Jankovich v. Illinois State Police
2017 IL App (1st) 160706
| Ill. App. Ct. | 2017Background
- Michael Jankovich applied for an Illinois concealed-carry license; Chicago Police and Cook County Sheriff objected, citing police reports and an ISP LEADS rap sheet documenting threats, an assault with brass knuckles, and multiple arrests.
- ISP conducted a mandatory background check (including LEADS); objections and supporting reports were transmitted to the Concealed Carry Licensing Review Board (CCLRB).
- The Board, after giving Jankovich 15 days to submit evidence under new ISP rules, affirmed the objections and denied the license under the Act’s standard that an applicant be denied if the Board finds by a preponderance that the applicant “poses a danger…or is a threat to public safety.”
- Jankovich filed administrative review in Cook County circuit court; the court denied relief, reasoning the Second Amendment did not guarantee concealed-carry and that, even if it did, the Act would survive intermediate scrutiny.

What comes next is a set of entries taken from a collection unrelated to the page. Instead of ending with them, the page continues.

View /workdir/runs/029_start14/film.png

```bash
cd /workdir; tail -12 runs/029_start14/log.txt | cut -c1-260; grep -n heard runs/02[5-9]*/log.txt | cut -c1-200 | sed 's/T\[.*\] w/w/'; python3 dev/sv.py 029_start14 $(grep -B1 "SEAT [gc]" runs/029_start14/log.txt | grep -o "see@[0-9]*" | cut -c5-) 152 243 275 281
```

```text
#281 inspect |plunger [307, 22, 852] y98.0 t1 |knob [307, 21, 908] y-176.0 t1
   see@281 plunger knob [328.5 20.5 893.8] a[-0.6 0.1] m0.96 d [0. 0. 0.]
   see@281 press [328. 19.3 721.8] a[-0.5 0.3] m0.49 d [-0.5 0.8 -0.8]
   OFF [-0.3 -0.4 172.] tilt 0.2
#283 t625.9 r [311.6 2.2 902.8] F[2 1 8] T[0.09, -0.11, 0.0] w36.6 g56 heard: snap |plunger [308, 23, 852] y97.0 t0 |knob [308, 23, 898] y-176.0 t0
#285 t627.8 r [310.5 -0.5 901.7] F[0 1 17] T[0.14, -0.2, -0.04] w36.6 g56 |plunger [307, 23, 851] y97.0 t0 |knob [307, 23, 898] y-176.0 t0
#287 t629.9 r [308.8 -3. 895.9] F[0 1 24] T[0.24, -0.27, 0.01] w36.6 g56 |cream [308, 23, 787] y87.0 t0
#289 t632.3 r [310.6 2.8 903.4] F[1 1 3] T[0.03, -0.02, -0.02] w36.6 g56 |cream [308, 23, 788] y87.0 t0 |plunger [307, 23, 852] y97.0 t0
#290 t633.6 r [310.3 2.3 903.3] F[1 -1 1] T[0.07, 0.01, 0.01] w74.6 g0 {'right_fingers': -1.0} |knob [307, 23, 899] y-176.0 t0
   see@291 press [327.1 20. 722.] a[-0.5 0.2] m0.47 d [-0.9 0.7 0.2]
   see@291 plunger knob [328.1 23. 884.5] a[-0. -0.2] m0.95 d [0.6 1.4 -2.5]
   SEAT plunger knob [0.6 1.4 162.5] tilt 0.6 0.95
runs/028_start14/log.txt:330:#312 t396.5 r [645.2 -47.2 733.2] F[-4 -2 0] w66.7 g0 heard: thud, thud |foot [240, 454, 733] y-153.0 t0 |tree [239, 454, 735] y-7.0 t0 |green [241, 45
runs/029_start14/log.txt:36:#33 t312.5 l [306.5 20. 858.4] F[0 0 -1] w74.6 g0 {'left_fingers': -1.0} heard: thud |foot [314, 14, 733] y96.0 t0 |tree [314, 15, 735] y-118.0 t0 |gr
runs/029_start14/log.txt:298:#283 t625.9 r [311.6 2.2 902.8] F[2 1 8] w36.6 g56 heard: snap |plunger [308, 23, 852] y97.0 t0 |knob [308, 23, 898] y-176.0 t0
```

- On appeal the Appellate Court reviewed the Board’s decision (de novo on questions of law; manifest weight/clear-error on fact or mixed questions) and affirmed, addressing hearsay, Second Amendment, and vagueness claims.
Issues
| Issue | Plaintiff's Argument | Defendant's Argument | Held |
|---|---|---|---|
| Whether the Board could rely on ISP LEADS rap sheet | Jankovich: Board rules/procedures prohibit LEADS use and therefore LEADS-based evidence shouldn’t be considered | Defendants: ISP must run background checks using all available state criminal-history sources (including LEADS); Act contemplates ISP/Board consideration of that information | Board may consider LEADS; ISP was required to check LEADS and the Act permits the Board to consider ISP-provided criminal-history information |
| Whether police reports/rap sheets are inadmissible hearsay in Board proceedings | Jankovich: Police/arrest reports are hearsay and inadmissible in administrative proceedings | Defendants: The Act contemplates and allows consideration of law-enforcement submissions (including arrest records); legislature may permit hearsay in agency proceedings | Board properly considered police reports and criminal-history records; Perez precedent supports that Act permits hearsay submissions |
| Whether the Act’s dangerousness standard violates the Second Amendment | Jankovich: Standard is vague/overbroad and gives unfettered discretion to deny a constitutional right | Defendants: Licensing requirement and denying firearms to those who pose danger is consistent with Heller and Illinois precedent; State interest in public safety justifies the standard | As-applied: standard constitutionally applied here. Jankovich failed to rebut allegations and thus denial did not violate Second Amendment; facial challenge fails because at least this application is constitutional |
| Whether the dangerousness standard is unconstitutionally vague (due process) | Jankovich: Terms like “danger” and “threat to public safety” lack sufficient precision and notice | Defendants: Statute, notice requirements and opportunity to respond provide adequate notice; allegations fit common-sense meaning of those terms | As-applied vagueness challenge fails: statute gave adequate notice and plainly covered the alleged conduct; facial challenge fails as well |
Key Cases Cited
- Exelon Corp. v. Department of Revenue, 234 Ill. 2d 266 (Illinois 2009) (administrative-review standards; review of agency decision)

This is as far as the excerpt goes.